Szegedi Márta, Molnár Mária Judit, Boncz Imre, Kosztolányi György
Emberi Erőforrások Minisztériuma Egészségügyért Felelős Államtitkárság Budapest Arany János u. 6-8. 1051.
Semmelweis Egyetem, Általános Orvostudományi Kar Genomikai Medicina és Ritka Betegségek Intézete Budapest.
Orv Hetil. 2014 Nov 2;155(44):1735-41. doi: 10.1556/OH.2014.30031.
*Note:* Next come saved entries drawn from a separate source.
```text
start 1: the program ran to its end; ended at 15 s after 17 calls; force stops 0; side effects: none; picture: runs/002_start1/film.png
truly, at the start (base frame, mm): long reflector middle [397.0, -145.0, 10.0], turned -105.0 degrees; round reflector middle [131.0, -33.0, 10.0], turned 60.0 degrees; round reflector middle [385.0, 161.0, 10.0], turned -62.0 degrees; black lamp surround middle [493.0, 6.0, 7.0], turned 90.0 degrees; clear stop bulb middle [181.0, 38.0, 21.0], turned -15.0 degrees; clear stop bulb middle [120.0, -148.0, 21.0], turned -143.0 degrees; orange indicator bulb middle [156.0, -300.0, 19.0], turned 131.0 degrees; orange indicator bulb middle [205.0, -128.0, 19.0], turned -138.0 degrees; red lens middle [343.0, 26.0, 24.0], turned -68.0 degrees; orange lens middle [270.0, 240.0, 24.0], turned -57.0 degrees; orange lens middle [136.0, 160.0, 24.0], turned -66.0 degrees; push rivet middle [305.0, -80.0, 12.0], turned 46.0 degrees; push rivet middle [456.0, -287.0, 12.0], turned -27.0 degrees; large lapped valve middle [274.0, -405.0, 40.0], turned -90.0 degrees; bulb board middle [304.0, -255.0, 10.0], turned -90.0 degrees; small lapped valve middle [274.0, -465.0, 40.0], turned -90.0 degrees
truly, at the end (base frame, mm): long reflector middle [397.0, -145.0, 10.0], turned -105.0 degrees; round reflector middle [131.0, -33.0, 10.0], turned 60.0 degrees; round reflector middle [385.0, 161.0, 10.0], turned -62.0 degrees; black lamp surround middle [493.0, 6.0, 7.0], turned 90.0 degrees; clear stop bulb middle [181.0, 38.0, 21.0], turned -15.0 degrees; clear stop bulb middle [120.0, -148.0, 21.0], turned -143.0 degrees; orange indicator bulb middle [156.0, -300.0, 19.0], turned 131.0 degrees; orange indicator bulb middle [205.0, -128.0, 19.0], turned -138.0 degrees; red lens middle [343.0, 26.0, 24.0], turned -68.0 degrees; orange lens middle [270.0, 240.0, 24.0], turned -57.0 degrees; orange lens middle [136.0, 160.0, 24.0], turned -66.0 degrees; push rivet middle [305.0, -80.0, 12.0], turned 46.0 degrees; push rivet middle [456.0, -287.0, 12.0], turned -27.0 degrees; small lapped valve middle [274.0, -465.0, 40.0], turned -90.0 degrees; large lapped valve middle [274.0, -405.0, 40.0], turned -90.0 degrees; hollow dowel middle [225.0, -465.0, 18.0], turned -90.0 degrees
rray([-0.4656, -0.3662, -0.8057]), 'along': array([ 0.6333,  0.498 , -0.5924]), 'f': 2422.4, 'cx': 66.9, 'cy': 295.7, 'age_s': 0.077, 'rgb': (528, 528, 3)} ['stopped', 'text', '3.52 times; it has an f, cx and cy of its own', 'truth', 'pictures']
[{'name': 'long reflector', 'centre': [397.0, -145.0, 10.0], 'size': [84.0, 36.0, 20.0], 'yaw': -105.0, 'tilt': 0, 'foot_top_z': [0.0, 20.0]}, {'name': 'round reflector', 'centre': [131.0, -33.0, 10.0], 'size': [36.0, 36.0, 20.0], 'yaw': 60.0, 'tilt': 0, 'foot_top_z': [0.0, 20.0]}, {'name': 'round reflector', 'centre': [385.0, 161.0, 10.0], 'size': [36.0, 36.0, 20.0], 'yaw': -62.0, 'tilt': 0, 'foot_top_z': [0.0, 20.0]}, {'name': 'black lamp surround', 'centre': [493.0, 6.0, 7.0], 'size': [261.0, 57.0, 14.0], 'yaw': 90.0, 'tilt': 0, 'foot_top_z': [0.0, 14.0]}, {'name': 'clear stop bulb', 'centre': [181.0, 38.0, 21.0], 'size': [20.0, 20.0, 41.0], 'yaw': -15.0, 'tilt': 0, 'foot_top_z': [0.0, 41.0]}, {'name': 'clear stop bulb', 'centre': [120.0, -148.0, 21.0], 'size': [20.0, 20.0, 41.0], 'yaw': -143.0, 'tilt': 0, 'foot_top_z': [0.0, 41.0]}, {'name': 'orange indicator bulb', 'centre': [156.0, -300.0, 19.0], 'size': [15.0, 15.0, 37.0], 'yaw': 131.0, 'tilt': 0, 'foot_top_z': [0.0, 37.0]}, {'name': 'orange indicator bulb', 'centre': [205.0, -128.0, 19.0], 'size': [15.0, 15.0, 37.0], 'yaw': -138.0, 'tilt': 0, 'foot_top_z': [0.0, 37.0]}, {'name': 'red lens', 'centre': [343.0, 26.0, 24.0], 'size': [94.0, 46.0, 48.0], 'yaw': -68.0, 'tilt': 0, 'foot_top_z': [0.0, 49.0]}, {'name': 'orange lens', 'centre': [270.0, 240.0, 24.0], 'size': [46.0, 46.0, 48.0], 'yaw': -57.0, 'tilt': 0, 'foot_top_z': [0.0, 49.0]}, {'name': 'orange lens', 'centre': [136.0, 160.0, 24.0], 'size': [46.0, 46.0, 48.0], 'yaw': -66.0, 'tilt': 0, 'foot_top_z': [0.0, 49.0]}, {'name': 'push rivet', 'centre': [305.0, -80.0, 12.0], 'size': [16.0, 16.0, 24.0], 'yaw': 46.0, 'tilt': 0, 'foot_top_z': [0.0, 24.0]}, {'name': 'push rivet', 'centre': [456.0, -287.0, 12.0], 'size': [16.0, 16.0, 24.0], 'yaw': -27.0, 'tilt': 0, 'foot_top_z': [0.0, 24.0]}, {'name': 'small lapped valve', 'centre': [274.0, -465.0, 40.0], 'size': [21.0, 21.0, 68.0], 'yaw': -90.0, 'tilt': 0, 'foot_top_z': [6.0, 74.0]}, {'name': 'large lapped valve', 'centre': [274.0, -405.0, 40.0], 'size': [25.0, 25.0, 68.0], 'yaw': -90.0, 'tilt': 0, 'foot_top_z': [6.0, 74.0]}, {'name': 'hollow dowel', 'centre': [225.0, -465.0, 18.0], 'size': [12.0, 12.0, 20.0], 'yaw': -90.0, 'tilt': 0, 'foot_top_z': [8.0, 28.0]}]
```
Focusing on the benefits of patients with rare disease the authors analysed the aspects of orphan medicines financed in the frame of the Hungarian social insurance system in 2012 in order to make the consumption more rational, transparent and predictable. Most of the orphan drugs were financed in the frame of compassionate use by the reimbursement system. Consequently, a great deal of crucial problems occurred in relation to the unconventional subsidized method, especially in the case of the highest cost enzyme replacement therapies. On the base of the findings, proposals of the authors are presented for access to orphan drugs, fitting to the specific professional, economical and ethical aspects of this unique field of the health care system. The primary goal is to provide a suitable subsidized method for the treatment of rare disease patients with unmet medical needs. The financial modification of orphans became indispensible in Hungary. Professionals from numerous fields dealing with rare disease patients' care expressed agreement on the issue. Transforming the orphan medicines' financial structure has been initiated according to internationally shared principles.
着眼于罕见病患者的利益,作者分析了2012年匈牙利社会保险体系框架内资助的孤儿药情况,以使消费更加合理、透明和可预测。大多数孤儿药是通过报销系统在同情用药框架内获得资助的。因此,与这种非常规补贴方式相关出现了大量关键问题,尤其是在成本最高的酶替代疗法方面。基于这些发现,作者针对获取孤儿药提出了建议,以契合医疗保健系统这一独特领域的特定专业、经济和伦理方面。首要目标是为治疗有未满足医疗需求的罕见病患者提供合适的补贴方式。在匈牙利,孤儿药的财务调整变得不可或缺。众多从事罕见病患者护理领域的专业人士在这个问题上达成了共识。已根据国际通用原则启动了孤儿药财务结构的改革。